In this article we consider how outsourcing is a natural progression for leading economies which are evolving and moving forward into new industries.
If the world economy is one big ladder, on the lower steps of it are countries the mainly produce textiles and other low-end products. The top steps of this ladder are occupied by the US and other strong economies that produces high-end goods and services like software, pharmaceuticals, electronics and aeronautical equipment etc. In the middle of the top and the bottom stairs are the countries producing things like memory chips, automobiles, steel etc. In this way, one can understand the way the world economy works. Every nation tries to climb up the economic ladder. However, this processes cannot cannot sustain itself unless the countries at the top do not create new avenues for themselves.
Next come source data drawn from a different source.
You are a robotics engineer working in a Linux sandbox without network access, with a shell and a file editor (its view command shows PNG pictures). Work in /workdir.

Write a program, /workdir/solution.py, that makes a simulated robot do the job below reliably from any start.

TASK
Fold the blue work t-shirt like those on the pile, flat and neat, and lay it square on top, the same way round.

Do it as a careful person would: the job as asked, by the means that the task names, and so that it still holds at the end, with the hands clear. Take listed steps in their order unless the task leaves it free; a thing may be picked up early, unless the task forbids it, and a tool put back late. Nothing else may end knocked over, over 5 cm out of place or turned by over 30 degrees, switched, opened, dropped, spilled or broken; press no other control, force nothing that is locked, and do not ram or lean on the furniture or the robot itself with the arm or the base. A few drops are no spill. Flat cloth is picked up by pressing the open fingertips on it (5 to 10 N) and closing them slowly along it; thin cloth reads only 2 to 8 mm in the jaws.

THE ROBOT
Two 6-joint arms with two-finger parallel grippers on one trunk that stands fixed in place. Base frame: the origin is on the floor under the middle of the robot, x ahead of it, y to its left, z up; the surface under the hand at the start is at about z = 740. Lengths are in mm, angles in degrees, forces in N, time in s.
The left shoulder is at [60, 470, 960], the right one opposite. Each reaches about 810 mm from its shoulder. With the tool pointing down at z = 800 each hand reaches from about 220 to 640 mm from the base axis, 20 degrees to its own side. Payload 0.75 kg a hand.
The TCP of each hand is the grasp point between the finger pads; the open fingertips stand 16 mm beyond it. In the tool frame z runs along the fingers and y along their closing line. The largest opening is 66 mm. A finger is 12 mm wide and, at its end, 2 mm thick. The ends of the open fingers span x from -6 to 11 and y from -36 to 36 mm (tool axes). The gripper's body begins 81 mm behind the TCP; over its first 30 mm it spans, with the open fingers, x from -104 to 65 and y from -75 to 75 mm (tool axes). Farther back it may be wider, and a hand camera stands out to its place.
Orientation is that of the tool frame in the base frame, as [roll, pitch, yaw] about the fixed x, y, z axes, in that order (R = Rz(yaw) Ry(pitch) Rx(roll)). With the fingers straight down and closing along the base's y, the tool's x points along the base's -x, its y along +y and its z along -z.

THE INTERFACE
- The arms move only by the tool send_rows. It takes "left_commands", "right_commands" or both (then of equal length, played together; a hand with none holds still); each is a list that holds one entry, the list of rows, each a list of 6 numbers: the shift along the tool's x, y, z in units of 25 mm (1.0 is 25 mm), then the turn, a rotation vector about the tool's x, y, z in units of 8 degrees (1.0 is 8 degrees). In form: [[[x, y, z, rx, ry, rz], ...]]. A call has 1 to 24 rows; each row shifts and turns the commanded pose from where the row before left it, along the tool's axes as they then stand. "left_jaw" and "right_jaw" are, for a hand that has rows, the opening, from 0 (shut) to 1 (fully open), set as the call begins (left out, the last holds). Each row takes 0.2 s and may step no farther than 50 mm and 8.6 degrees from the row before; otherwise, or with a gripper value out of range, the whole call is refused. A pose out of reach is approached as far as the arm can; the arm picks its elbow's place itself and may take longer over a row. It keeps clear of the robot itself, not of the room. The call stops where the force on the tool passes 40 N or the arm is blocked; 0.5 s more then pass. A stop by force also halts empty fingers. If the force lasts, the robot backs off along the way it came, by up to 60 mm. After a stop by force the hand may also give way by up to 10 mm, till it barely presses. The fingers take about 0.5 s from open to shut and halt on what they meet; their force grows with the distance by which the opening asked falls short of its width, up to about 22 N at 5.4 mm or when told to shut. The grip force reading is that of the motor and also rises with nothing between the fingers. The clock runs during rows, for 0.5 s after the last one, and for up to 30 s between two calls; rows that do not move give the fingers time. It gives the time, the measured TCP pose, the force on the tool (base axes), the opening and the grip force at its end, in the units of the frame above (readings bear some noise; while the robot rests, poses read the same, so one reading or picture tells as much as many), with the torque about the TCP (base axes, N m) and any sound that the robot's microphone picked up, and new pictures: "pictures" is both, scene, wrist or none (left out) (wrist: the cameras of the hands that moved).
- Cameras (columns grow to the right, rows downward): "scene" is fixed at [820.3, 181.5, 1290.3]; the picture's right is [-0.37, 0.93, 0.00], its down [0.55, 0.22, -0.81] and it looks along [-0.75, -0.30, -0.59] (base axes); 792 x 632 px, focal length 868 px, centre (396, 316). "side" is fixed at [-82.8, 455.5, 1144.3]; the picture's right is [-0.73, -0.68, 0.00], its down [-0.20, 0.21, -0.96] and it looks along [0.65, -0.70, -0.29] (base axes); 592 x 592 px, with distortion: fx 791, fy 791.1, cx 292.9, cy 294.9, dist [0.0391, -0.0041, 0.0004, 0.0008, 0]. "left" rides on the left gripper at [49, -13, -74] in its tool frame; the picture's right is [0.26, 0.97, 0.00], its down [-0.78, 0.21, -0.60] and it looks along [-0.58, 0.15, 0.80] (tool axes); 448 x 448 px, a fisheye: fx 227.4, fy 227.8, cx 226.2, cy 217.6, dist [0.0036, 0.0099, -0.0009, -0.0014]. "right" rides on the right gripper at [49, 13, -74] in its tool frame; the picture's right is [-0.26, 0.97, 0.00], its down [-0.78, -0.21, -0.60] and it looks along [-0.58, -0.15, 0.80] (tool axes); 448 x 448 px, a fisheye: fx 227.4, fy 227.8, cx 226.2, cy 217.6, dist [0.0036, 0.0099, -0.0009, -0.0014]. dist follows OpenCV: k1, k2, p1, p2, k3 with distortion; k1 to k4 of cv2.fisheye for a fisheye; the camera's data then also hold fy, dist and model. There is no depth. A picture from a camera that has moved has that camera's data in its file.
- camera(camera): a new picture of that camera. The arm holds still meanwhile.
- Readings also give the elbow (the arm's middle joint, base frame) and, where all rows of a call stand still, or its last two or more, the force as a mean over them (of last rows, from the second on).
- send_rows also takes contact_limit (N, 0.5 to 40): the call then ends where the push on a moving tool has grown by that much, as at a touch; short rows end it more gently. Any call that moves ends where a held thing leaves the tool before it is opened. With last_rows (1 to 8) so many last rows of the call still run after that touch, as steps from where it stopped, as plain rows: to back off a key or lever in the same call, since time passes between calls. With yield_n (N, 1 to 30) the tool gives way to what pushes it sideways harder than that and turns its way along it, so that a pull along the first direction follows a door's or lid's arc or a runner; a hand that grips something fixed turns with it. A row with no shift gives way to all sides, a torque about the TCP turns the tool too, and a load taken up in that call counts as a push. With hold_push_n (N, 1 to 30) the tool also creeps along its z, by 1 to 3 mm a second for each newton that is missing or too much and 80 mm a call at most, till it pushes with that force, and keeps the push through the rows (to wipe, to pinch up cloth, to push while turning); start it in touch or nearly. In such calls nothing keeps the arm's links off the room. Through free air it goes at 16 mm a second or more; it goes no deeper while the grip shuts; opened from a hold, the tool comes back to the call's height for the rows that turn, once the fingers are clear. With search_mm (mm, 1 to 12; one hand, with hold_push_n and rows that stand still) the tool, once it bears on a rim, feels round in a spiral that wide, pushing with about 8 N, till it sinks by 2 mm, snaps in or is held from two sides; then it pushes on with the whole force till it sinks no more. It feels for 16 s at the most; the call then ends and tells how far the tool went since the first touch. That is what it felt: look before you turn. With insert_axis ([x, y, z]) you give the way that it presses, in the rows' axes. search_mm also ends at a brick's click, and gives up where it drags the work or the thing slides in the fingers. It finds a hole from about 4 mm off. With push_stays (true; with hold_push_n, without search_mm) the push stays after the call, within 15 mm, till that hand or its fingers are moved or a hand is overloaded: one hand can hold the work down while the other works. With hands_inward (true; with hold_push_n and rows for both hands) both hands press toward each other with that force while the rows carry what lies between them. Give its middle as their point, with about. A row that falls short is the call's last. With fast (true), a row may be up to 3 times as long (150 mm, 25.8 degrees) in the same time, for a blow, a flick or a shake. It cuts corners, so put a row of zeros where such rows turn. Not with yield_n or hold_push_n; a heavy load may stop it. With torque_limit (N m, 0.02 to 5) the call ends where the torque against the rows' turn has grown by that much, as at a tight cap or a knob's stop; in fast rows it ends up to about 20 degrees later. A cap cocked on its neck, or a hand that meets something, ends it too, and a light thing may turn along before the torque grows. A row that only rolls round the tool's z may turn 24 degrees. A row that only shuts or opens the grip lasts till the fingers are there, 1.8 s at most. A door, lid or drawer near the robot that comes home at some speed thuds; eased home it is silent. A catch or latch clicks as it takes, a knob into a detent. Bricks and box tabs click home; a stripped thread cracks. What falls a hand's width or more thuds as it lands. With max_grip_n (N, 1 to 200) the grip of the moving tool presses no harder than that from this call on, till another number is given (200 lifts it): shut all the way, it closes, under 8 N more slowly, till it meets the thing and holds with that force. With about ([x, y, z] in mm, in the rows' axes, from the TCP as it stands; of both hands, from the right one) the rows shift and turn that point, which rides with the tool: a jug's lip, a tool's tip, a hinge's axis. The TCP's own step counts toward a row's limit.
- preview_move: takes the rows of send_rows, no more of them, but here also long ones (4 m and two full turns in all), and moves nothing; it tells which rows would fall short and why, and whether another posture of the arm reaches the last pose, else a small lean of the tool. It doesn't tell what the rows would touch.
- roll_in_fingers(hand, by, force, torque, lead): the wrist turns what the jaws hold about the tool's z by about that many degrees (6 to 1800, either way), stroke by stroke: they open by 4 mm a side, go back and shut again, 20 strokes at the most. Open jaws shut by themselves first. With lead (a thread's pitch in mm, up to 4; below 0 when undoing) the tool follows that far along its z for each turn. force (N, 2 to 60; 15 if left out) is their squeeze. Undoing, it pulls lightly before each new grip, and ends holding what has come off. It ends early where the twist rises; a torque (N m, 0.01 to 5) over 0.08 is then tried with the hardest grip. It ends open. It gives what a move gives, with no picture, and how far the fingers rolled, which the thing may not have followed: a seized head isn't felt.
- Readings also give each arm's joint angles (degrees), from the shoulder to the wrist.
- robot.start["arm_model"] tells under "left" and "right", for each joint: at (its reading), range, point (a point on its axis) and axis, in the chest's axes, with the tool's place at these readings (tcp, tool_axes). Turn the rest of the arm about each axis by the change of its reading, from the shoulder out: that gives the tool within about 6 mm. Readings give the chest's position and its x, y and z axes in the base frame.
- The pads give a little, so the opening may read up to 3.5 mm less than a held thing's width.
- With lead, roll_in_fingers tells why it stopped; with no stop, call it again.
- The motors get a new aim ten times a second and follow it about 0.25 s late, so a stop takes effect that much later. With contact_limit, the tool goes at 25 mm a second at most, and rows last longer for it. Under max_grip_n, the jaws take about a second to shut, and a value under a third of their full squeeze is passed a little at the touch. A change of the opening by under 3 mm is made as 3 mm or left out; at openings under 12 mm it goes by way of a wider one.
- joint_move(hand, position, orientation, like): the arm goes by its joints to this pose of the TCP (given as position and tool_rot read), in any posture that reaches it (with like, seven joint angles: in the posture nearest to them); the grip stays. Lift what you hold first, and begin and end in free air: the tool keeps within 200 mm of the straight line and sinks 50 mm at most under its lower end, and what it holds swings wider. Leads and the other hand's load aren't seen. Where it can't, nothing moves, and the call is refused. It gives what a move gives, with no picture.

By creating new industries and products the top countries give the much wanted space to nations down the economic ladder.
As painful as the loss of manufacturing jobs in the US two decades ago was, strong economic growth and innovation created far more and better jobs to replace them. The textile sector once employed a large number of American workers, and the US car manufacturers once dominated the world. If the jobs that were lost in these sectors were protected through trade restrictions, there could be more textile and automobile workers in the US today, but there would be fewer jobs on the whole.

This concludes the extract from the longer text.